Optimization of the Hot Working Parameters and Constitutive Analysis of NiAlCrFeMo High-Entropy Alloy during Hot Forming

It is well known that high-entropy alloys (HEAs) possess excellent mechanical and physical properties, but their narrow hot working window makes it challenging to manufacture components through hot deformation. To optimize the hot processing window parameters, hot compression tests were conducted to construct a hot processing map, and a set of suitable constitutive equations was established to describe the hot deformation behavior of the NiAlCrFeMo HEA for numerical simulations. The hot compression experiments were performed using a Gleeble−3800 thermal simulator at deformation temperatures of 1373.15 K, 1423.15 K, and 1473.15 K, with strain rates of 0.001 s⁻¹, 0.01 s⁻¹, and 0.1 s⁻¹, respectively.
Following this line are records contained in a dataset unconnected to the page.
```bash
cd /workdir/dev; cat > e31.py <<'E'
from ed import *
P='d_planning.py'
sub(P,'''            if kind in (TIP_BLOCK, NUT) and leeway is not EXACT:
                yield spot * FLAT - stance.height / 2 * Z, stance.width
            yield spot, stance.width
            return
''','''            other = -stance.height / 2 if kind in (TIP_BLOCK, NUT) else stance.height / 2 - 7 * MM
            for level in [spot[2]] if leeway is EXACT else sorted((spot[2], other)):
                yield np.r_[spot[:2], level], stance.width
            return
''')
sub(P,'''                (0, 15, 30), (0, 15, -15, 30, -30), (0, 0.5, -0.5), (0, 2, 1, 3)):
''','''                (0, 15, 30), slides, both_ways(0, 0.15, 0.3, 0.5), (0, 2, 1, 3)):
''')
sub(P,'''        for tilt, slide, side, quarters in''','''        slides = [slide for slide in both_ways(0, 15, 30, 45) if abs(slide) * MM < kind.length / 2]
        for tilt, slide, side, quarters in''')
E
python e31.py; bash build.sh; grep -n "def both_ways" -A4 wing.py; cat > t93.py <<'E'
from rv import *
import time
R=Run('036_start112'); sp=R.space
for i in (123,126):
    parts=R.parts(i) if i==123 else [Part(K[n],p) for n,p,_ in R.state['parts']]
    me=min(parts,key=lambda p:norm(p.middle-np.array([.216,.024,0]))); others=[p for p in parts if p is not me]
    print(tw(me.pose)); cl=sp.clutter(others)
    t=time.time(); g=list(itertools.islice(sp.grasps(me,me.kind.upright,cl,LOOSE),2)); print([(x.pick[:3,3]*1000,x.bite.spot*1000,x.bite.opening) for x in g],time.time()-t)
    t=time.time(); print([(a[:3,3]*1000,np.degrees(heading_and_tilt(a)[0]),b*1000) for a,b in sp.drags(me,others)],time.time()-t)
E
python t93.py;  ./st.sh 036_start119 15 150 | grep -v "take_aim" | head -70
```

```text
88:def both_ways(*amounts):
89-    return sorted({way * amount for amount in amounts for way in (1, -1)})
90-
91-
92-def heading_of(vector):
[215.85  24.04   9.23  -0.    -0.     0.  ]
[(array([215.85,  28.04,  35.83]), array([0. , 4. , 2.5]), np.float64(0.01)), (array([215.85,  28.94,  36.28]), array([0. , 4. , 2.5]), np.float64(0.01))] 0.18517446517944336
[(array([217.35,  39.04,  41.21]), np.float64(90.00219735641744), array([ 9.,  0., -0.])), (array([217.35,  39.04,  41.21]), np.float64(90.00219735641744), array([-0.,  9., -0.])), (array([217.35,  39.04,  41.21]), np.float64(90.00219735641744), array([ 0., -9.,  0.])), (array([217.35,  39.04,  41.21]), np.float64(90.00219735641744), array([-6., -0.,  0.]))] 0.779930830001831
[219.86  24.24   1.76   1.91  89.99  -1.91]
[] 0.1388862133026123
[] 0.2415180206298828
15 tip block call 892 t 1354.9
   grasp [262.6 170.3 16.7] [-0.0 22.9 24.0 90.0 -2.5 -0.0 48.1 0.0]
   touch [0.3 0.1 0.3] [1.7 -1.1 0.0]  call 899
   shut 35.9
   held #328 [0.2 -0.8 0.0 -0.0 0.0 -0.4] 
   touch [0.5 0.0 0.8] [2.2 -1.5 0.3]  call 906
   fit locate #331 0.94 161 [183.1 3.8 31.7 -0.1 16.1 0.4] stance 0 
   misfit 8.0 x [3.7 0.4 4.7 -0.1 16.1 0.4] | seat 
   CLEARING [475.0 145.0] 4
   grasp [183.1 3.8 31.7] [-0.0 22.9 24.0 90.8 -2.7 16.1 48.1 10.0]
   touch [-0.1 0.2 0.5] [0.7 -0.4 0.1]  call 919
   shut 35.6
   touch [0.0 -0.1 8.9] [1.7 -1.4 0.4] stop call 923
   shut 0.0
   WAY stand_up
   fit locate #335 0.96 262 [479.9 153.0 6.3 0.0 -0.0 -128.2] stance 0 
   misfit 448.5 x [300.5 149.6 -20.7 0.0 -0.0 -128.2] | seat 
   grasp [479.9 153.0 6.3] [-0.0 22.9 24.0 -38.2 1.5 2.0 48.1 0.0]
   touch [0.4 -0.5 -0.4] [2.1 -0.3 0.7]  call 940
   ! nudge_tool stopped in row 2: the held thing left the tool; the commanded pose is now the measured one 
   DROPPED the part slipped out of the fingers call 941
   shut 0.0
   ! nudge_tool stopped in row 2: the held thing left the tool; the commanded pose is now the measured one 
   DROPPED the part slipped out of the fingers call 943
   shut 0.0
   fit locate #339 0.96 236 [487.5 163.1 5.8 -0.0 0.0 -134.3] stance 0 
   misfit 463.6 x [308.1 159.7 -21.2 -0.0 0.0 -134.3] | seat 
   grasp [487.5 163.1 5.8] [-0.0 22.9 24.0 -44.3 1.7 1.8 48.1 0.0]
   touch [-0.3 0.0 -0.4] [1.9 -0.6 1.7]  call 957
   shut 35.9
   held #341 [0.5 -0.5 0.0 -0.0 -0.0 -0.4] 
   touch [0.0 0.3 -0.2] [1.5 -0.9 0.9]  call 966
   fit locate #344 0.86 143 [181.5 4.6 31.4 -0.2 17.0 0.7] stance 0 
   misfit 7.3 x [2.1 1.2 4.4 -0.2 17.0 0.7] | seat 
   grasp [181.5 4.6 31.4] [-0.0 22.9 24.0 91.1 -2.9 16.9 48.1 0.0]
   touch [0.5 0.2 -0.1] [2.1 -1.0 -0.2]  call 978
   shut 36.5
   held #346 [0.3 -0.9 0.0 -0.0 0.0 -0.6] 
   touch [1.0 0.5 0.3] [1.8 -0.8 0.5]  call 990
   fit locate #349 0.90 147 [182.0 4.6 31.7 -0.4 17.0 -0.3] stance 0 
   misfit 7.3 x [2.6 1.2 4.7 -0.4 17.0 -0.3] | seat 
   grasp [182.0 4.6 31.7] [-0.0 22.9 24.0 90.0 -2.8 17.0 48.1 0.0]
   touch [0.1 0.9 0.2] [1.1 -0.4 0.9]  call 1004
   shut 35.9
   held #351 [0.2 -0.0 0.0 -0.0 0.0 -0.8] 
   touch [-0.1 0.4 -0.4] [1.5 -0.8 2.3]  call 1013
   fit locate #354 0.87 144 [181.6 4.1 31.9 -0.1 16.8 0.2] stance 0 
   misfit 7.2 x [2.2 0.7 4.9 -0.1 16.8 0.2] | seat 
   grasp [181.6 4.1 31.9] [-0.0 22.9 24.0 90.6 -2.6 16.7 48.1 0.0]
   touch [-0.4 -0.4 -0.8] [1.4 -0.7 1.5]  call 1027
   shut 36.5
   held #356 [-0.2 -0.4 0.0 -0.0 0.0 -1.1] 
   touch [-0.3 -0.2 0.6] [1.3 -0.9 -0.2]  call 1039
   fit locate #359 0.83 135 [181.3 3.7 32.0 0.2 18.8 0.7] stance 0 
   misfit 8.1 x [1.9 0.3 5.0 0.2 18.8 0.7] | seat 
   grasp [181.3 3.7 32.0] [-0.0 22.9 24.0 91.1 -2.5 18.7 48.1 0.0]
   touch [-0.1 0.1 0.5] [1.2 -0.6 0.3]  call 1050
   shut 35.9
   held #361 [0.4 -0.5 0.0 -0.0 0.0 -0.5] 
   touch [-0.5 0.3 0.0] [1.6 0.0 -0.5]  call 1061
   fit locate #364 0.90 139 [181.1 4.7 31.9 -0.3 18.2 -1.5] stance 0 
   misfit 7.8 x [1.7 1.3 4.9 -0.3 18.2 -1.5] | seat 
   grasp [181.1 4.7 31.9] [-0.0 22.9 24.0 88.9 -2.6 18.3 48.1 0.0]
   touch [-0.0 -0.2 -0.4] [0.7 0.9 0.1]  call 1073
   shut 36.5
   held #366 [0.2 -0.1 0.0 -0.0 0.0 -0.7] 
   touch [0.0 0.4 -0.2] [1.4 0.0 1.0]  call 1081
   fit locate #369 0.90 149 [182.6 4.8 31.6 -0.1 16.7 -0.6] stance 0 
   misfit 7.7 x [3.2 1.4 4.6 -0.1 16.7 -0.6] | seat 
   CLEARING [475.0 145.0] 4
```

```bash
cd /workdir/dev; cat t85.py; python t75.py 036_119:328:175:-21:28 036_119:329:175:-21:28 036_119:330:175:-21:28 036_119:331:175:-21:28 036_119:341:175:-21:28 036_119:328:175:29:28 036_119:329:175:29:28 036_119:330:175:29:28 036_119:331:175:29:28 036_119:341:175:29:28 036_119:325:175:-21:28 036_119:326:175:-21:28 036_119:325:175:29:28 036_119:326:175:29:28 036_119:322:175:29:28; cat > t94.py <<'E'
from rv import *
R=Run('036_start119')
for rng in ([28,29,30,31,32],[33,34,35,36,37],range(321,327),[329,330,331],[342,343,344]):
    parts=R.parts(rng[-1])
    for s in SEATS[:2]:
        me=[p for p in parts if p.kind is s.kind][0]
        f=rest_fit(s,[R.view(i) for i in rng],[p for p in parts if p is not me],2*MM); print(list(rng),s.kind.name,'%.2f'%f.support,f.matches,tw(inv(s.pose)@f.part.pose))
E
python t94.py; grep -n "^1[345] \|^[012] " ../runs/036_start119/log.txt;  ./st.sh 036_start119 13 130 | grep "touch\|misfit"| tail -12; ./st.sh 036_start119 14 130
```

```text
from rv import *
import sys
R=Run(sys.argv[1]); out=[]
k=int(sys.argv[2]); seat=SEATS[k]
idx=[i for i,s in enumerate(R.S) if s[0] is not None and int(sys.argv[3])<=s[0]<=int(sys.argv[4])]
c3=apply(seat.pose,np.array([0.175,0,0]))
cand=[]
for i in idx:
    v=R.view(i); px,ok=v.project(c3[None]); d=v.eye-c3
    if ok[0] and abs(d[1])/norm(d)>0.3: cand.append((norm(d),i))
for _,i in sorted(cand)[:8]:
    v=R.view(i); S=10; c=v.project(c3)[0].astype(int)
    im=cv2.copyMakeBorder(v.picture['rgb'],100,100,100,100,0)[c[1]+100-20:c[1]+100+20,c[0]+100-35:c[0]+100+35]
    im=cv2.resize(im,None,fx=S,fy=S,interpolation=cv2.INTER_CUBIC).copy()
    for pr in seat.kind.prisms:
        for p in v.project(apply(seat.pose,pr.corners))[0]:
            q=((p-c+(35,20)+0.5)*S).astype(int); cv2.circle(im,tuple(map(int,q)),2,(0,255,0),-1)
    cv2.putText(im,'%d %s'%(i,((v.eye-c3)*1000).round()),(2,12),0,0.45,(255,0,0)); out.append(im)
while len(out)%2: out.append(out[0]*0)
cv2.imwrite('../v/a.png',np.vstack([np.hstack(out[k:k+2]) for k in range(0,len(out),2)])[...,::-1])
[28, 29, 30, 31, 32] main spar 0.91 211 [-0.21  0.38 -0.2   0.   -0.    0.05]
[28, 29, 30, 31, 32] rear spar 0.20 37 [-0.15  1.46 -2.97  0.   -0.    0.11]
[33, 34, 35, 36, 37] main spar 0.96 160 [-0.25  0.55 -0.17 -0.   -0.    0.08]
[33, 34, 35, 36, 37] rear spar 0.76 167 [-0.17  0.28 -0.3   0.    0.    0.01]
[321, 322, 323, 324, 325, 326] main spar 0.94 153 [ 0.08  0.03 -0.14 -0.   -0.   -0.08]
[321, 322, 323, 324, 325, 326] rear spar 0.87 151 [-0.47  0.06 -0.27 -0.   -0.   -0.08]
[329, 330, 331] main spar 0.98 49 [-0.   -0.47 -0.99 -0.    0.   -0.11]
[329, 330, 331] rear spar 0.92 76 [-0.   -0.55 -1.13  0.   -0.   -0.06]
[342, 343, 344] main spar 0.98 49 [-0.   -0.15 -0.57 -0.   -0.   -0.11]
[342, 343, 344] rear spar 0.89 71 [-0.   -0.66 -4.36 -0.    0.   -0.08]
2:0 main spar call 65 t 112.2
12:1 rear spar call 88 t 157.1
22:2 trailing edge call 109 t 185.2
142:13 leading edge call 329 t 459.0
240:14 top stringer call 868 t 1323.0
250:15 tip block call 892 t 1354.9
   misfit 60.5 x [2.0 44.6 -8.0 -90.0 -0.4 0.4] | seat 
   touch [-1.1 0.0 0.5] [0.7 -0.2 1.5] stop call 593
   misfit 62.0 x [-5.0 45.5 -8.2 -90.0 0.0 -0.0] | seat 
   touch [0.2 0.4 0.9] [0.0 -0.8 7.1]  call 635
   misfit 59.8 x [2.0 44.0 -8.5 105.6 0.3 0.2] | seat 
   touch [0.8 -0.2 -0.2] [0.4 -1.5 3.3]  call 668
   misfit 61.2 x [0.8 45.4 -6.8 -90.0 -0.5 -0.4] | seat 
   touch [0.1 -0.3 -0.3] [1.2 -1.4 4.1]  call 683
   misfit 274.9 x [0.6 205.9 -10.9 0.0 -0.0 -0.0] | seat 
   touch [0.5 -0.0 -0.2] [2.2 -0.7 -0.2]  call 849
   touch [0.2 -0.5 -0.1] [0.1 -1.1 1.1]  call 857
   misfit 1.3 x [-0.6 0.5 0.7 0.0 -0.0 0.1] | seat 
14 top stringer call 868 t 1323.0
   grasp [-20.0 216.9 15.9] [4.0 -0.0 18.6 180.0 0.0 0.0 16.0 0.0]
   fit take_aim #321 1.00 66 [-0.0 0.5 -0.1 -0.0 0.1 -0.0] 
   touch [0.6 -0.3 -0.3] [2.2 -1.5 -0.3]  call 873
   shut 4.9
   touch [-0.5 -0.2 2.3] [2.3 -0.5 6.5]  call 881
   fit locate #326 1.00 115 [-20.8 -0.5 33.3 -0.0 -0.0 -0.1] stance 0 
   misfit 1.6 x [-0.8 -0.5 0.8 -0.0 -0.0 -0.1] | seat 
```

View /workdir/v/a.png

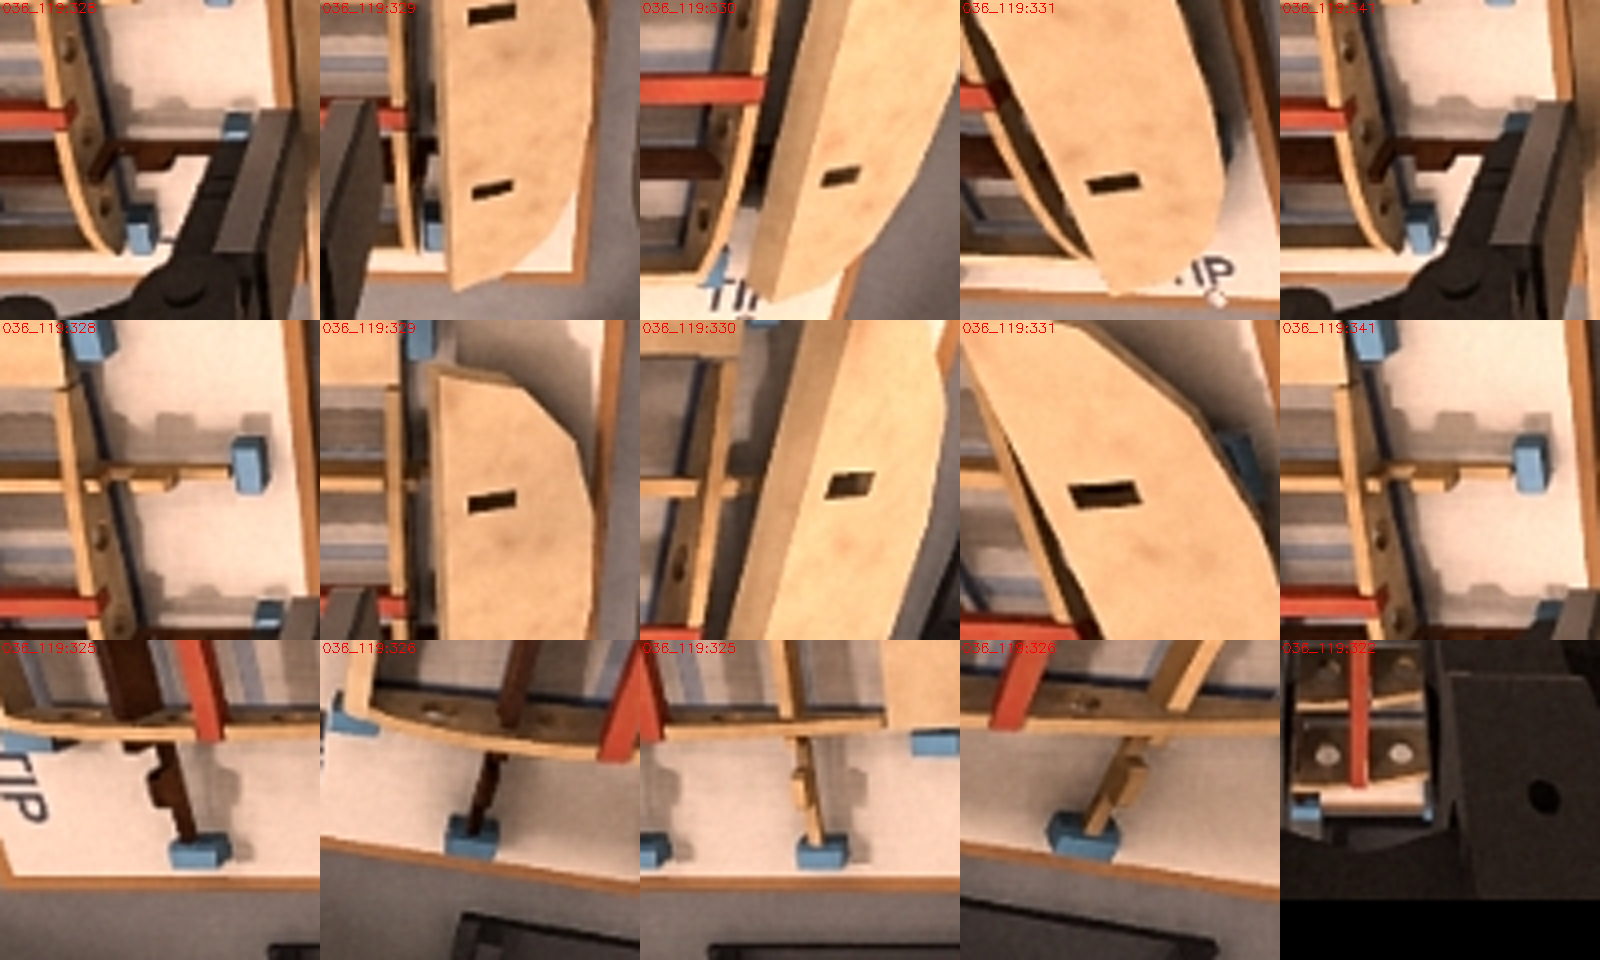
The results of the processing map indicate that the optimal processing parameters are 1373.15–1423.15 K/0.001–0.01 s⁻¹, 1423.15 K/0.1–0.5 s⁻¹, and 1473.15 K/0.001 s⁻¹. The activation energy for dynamic recrystallization is 363.607 kJ/mol. The modified Arrhenius and Laasraoui-Jonas constitutive models were developed to predict the flow stress behavior, and the Laasraoui–Jonas model demonstrated good predictive capability.